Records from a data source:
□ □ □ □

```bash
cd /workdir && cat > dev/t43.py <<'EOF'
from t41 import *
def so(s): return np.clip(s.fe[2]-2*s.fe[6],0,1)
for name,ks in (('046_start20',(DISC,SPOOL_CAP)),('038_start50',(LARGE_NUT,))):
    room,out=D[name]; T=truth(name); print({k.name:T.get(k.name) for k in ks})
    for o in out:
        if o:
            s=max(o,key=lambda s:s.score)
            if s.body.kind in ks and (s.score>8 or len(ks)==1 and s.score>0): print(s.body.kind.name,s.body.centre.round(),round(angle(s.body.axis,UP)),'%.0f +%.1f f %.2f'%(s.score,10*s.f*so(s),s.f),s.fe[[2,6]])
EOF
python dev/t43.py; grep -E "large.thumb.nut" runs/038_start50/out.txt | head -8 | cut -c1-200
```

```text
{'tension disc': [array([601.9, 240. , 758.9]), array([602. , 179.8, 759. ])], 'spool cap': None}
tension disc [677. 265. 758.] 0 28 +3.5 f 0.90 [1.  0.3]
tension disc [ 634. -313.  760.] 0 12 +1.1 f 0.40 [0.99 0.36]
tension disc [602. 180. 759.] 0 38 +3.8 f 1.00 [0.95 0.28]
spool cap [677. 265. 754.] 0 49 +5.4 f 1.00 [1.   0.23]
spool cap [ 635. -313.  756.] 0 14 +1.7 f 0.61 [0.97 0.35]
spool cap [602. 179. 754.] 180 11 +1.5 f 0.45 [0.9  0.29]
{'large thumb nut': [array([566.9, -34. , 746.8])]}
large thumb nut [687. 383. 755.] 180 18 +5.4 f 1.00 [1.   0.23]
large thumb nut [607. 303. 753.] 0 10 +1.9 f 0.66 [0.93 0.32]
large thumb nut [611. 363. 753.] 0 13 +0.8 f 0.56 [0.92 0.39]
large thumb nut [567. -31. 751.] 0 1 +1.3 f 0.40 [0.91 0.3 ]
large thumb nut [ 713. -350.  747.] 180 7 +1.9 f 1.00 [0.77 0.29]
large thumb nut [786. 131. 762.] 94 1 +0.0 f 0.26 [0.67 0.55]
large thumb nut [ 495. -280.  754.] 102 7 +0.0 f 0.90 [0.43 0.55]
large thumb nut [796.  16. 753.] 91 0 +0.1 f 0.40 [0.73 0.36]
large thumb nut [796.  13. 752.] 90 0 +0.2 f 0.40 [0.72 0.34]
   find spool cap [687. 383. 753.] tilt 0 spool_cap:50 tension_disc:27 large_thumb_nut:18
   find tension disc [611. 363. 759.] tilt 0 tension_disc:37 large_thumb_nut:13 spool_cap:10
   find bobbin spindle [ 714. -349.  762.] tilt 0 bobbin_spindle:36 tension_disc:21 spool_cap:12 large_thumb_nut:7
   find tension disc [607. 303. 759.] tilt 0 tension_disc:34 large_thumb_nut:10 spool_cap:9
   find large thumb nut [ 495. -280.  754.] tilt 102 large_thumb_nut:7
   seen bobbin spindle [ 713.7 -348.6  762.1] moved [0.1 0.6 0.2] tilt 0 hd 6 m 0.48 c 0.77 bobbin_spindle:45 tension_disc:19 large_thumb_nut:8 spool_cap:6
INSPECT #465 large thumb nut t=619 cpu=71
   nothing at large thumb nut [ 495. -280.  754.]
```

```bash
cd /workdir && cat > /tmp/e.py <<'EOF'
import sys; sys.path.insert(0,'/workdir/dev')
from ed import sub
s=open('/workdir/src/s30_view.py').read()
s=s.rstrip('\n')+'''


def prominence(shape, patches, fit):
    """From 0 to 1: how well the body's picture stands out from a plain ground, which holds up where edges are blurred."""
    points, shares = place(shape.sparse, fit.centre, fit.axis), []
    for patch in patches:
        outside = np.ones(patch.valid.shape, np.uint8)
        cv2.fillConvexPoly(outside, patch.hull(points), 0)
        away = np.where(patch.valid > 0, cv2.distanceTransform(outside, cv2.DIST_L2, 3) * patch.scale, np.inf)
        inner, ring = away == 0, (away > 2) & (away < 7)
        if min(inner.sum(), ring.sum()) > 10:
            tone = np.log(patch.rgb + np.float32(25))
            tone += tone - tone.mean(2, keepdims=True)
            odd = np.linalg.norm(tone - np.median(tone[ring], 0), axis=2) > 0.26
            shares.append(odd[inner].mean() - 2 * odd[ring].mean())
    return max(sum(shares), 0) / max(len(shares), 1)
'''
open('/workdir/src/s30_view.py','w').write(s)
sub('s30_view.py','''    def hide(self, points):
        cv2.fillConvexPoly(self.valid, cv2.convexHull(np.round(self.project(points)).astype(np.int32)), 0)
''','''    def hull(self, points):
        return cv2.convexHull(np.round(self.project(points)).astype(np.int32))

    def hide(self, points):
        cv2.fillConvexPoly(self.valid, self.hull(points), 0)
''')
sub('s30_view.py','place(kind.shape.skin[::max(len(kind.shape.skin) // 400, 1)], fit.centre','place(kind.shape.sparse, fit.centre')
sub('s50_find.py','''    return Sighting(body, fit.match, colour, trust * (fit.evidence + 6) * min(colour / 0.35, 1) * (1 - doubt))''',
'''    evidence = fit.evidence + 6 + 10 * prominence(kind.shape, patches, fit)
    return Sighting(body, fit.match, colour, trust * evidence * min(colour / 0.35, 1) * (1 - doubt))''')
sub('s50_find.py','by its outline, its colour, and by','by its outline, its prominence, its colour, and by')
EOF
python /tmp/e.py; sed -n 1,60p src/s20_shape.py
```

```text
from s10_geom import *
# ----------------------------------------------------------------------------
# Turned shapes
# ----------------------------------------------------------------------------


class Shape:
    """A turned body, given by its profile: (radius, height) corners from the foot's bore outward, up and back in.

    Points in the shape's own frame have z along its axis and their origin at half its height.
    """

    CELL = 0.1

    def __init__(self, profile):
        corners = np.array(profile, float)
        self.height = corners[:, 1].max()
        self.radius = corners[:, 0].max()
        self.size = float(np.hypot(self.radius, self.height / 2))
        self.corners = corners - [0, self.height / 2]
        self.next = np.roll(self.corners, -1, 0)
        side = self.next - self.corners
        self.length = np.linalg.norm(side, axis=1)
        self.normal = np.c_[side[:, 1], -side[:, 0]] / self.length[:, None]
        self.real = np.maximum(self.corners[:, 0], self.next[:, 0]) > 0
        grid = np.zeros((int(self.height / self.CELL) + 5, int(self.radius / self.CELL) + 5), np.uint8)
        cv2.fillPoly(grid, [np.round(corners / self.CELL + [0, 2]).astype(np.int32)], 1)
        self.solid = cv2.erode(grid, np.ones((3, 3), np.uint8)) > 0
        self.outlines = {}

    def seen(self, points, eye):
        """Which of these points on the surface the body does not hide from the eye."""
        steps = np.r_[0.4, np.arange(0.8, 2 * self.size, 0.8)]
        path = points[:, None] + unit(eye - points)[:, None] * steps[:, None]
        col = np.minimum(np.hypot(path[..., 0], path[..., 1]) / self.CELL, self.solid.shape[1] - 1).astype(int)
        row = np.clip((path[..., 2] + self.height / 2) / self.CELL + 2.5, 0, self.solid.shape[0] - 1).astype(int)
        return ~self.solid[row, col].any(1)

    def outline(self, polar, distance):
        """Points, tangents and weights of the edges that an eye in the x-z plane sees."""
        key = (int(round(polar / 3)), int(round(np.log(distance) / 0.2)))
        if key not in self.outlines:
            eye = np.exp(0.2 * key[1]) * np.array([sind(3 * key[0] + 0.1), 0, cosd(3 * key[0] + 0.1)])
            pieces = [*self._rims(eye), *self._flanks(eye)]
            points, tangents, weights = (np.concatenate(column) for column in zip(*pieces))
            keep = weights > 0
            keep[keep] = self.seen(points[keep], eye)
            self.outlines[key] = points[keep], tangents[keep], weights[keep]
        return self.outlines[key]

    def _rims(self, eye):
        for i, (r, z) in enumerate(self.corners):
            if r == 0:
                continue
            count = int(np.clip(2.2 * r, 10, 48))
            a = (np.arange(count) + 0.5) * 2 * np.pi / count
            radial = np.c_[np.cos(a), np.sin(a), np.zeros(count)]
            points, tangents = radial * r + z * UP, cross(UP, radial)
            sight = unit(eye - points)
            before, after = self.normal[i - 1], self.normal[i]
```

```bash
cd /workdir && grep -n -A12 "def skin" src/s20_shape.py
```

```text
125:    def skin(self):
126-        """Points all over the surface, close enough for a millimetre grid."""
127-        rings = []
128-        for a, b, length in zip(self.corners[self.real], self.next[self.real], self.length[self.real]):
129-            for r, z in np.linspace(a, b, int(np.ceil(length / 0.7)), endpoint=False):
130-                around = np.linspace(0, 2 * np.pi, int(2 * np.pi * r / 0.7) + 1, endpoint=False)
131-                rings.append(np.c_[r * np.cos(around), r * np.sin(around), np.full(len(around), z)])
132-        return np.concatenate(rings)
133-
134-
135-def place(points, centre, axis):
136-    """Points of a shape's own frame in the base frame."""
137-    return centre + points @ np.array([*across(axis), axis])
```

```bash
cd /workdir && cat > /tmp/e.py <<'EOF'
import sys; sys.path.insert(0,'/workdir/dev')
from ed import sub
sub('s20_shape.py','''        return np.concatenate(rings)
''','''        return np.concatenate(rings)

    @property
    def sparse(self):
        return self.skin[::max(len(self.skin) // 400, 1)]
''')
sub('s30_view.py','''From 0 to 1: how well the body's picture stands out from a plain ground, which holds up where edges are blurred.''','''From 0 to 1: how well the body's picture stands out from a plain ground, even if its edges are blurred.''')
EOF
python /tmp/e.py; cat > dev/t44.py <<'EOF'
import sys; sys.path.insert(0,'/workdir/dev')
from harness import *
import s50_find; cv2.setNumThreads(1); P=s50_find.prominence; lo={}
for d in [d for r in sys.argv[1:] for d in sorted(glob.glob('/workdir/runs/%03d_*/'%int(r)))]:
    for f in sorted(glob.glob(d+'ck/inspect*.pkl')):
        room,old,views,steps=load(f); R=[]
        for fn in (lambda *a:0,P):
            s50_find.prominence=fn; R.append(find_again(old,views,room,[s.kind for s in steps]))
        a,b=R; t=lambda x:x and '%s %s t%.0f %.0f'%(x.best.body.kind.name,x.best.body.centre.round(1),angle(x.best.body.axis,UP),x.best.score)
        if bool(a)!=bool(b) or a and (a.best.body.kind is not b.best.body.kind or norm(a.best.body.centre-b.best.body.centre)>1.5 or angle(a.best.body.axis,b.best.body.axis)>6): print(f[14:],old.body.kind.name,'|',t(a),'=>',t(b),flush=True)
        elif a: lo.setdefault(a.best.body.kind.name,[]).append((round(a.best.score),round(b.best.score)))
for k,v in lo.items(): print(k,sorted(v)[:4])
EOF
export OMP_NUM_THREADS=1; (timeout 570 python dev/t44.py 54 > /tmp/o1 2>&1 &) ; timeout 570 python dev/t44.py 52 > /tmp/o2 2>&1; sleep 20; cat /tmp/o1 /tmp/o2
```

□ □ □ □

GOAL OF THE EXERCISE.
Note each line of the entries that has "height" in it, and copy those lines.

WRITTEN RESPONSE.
    """A turned body, given by its profile: (radius, height) corners from the foot's bore outward, up and back in.
    Points in the shape's own frame have z along its axis and their origin at half its height.
        self.height = corners[:, 1].max()
        self.size = float(np.hypot(self.radius, self.height / 2))
        self.corners = corners - [0, self.height / 2]
        grid = np.zeros((int(self.height / self.CELL) + 5, int(self.radius / self.CELL) + 5), np.uint8)
        row = np.clip((path[..., 2] + self.height / 2) / self.CELL + 2.5, 0, self.solid.shape[0] - 1).astype(int)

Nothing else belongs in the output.